En un corredor cercano, sin embargo, la atmósfera era de aislamiento y Tennant Lutz contemplaba a Carlota Liukin anhelando que volteara para coquetearle y ponerla ansiosa o mínimo asustada, pero el celular sonaba y lo atendió enseguida.

-Lutz ...
-Trankov ¿hay agentes del Gobierno Mundial cerca de ti?
-Un par de reporteros de la revista Voici, están entrevistando a Carlota Liukin.
-¿Perdóname?
-Un fotógrafo de Paris Match la reconoció y luego vino el tropel. Hay gente de la televisión, de la radio, periódicos ...
-Carlota es famosa, ya lo sabías.
-No pensé que tanto.
-¿Está sola?
-Con Joubert Bessette.
-Pobre de él ... ¿Te llegaron mis instrucciones?
-Hace unos minutos, ya me aseguré de que el teniente Maizuradze sepa tu ubicación.
-¿Qué te dijo?
-Que luego te pasa una clave, ¿puedo saber donde estás?
-Le diré a él directamente, es más seguro.
-De acuerdo, ¿qué más hago?
-Lo que te ordené, no te separes de Carlota.
-Soy su sombra.
-Más te vale, acuérdate de lo que te enseñé.
-A ver si le aguanto el delirio de princesa.
-No te importa.
-Mañana será universalmente desconocida.
-Ojalá.
-¿Es todo?
-Manténme al tanto de todo lo que haga, luego te indico cómo proceder.
-Entendido.
-Te vas a deshacer de este teléfono, en unos minutos ya no será seguro ... ¿Contactaste a los demás?
-Te verán en Voronezh pasado mañana a las trece horas.
-Bien hecho. Cuida a Carlota Liukin.

Trankov colgó y Tennant borró la llamada del registro, a su lado, Adelina Tuktamysheva se dedicaba a fumar sin que nadie se lo impidiera.

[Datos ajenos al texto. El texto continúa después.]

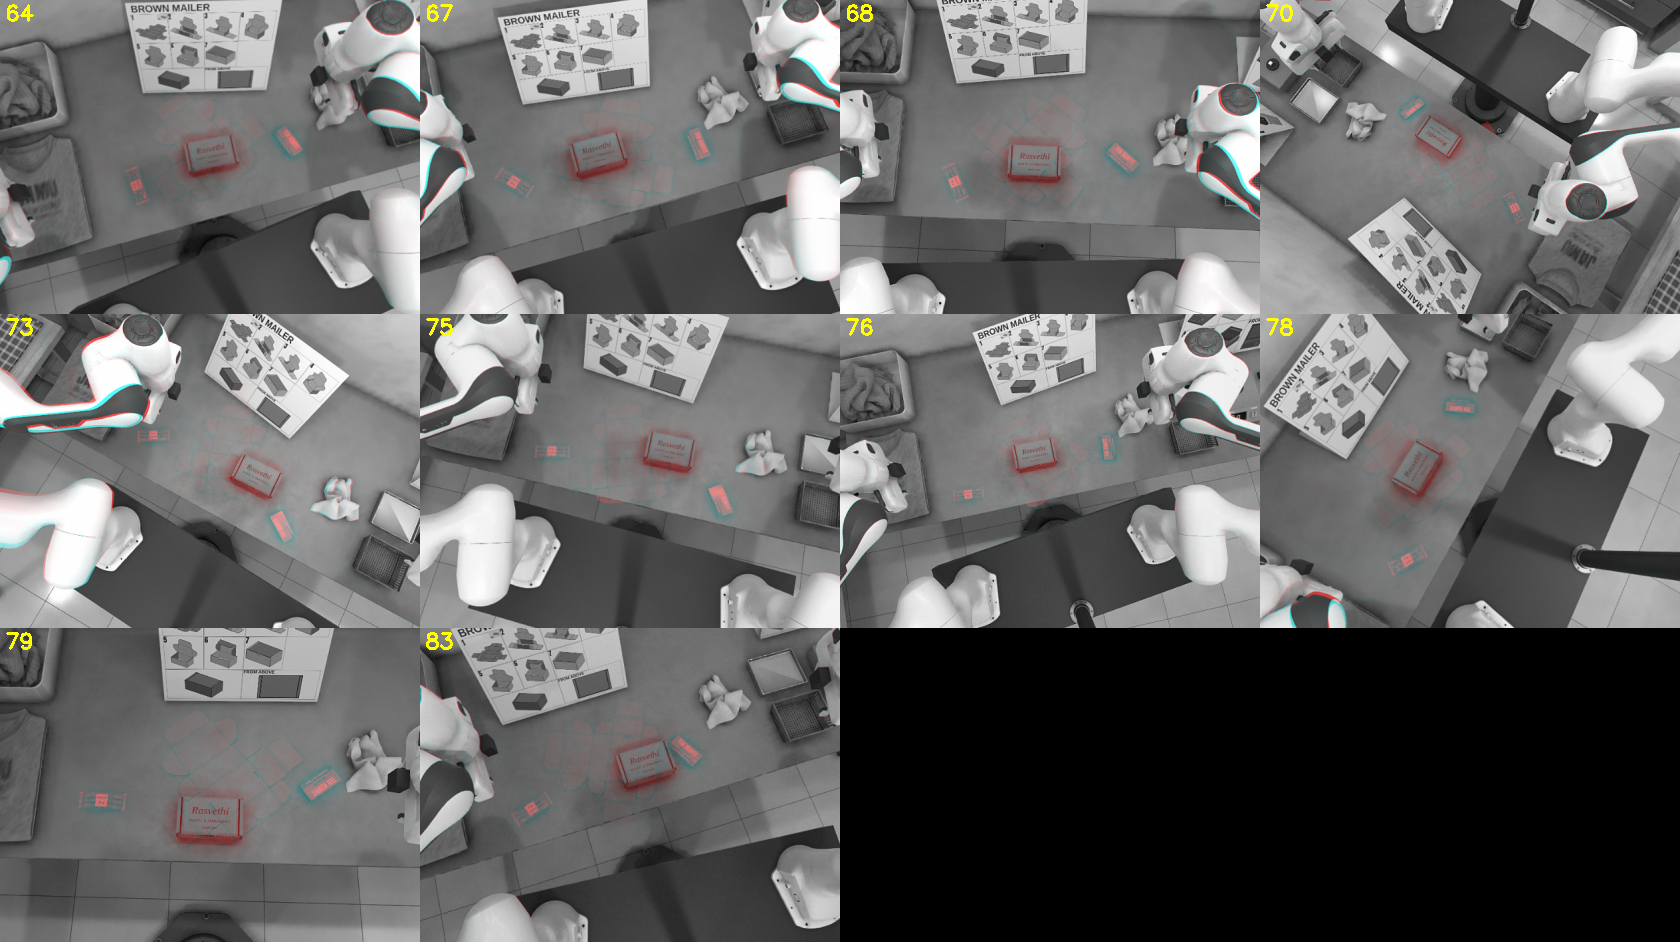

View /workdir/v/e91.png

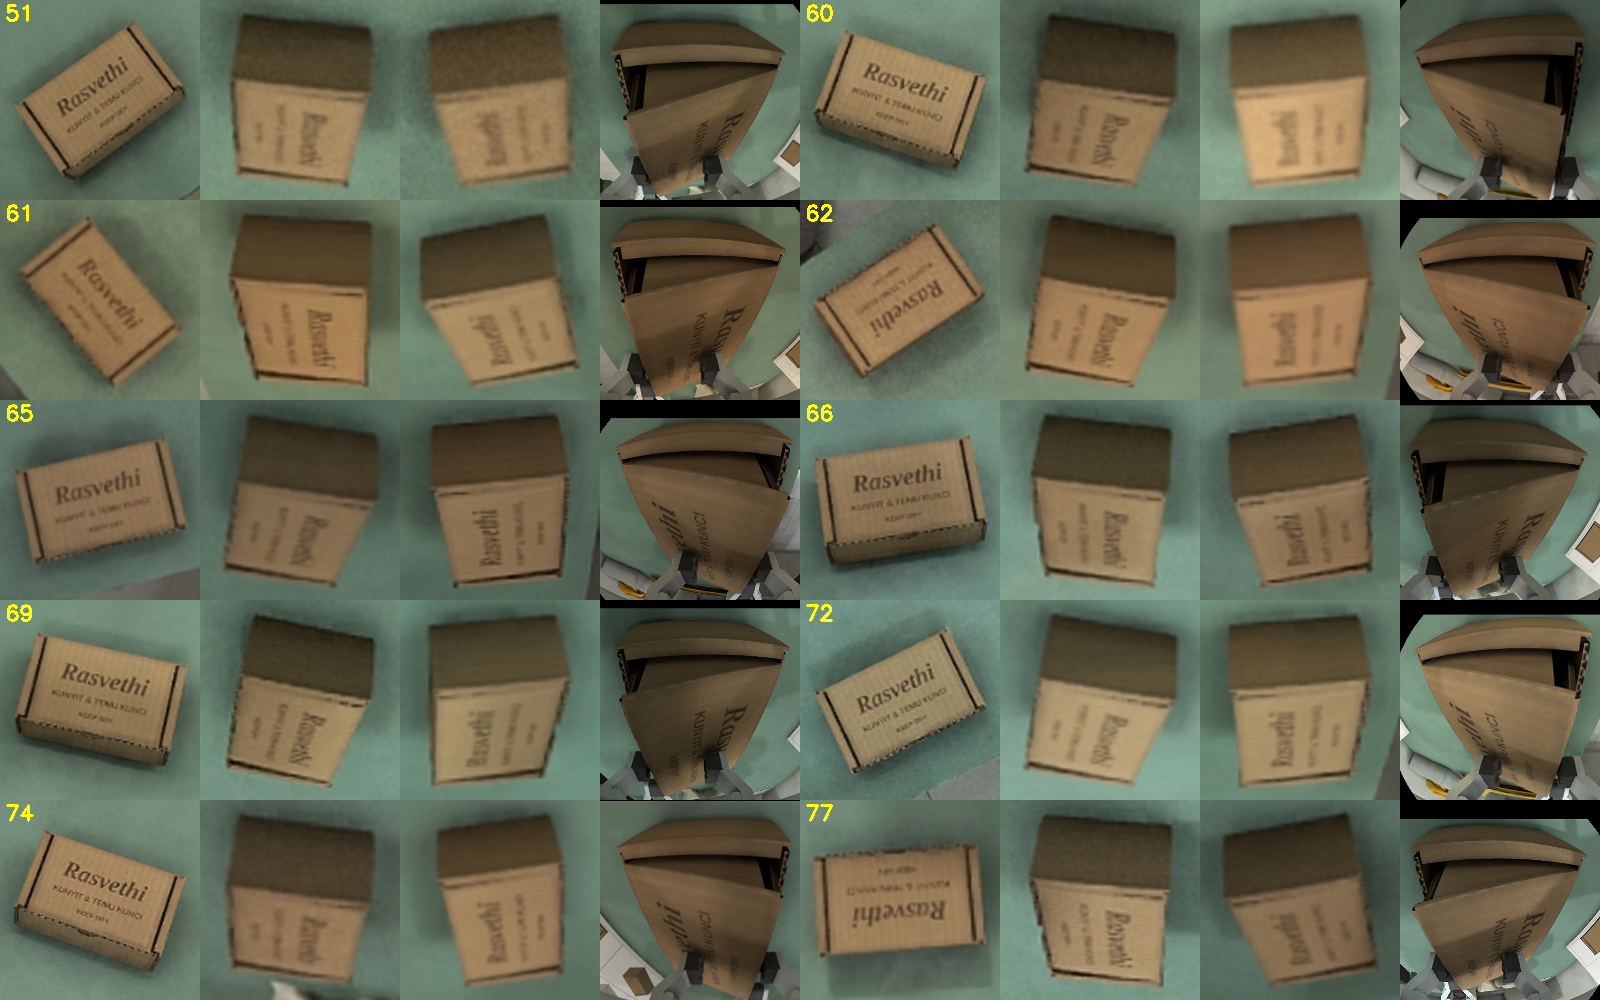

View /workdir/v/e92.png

-Entonces nuestro amado líder te mandó de guardaespaldas.
-Y tú tendrías que estar esperándolo en Voronezh.
-Tengo asuntos que solucionar.
-¿Cobraste el dinero por las declaraciones que hiciste sobre Tamara Didier?
-Conseguí algo mejor. Es la dirección de Judy Becaud, te dará trabajo. Preséntate en unos días, cuando salga un artículo sobre su marido.
-¿Cómo lo hiciste?
-La pregunta es ¿Por qué entrevistarían a Carlota si ella es nadie? 
-¿Qué tiene que ver?
-Andrew Bessette está interesado en ella, le ha pagado a todo mundo para que le hagan publicidad y Jean Becaud recibió órdenes de nuestro jefe para dejarse exponer por la prensa y aparecer en el mismo número de Paris Match. El amado líder quiere que los Liukin y los Becaud anden juntos por la vida, no sé por qué. 
-¿Cómo sabes eso?
-No conozco las fuentes de Trankov, pero si en minutos se ha logrado enterar de estas cosas y las arregla, no quiero imaginar qué no sabe de nosotros o para qué nos va a utilizar. Tenemos trabajo, Lutz.
-¿Esperamos a Carlota?
-Tú espérala, yo voy a burlarme de Tamara.
-¿Siempre haces lo que quieres?
-Qué viva la revolución.

Adelina sonrió y se separó de Lutz rumbo a la sala de equipaje, con el talante perezoso. Él prosiguió con su vigilancia de Carlota Liukin, pensando de que su ficticia fama sería poco menos que efímera, aunque con tantos autógrafos, regalos y gente conocida alrededor de ella, no estaba tan seguro.

Carlota seguía posando ante los fotógrafos y la extraordinaria lluvia de regalos le cubría los pies.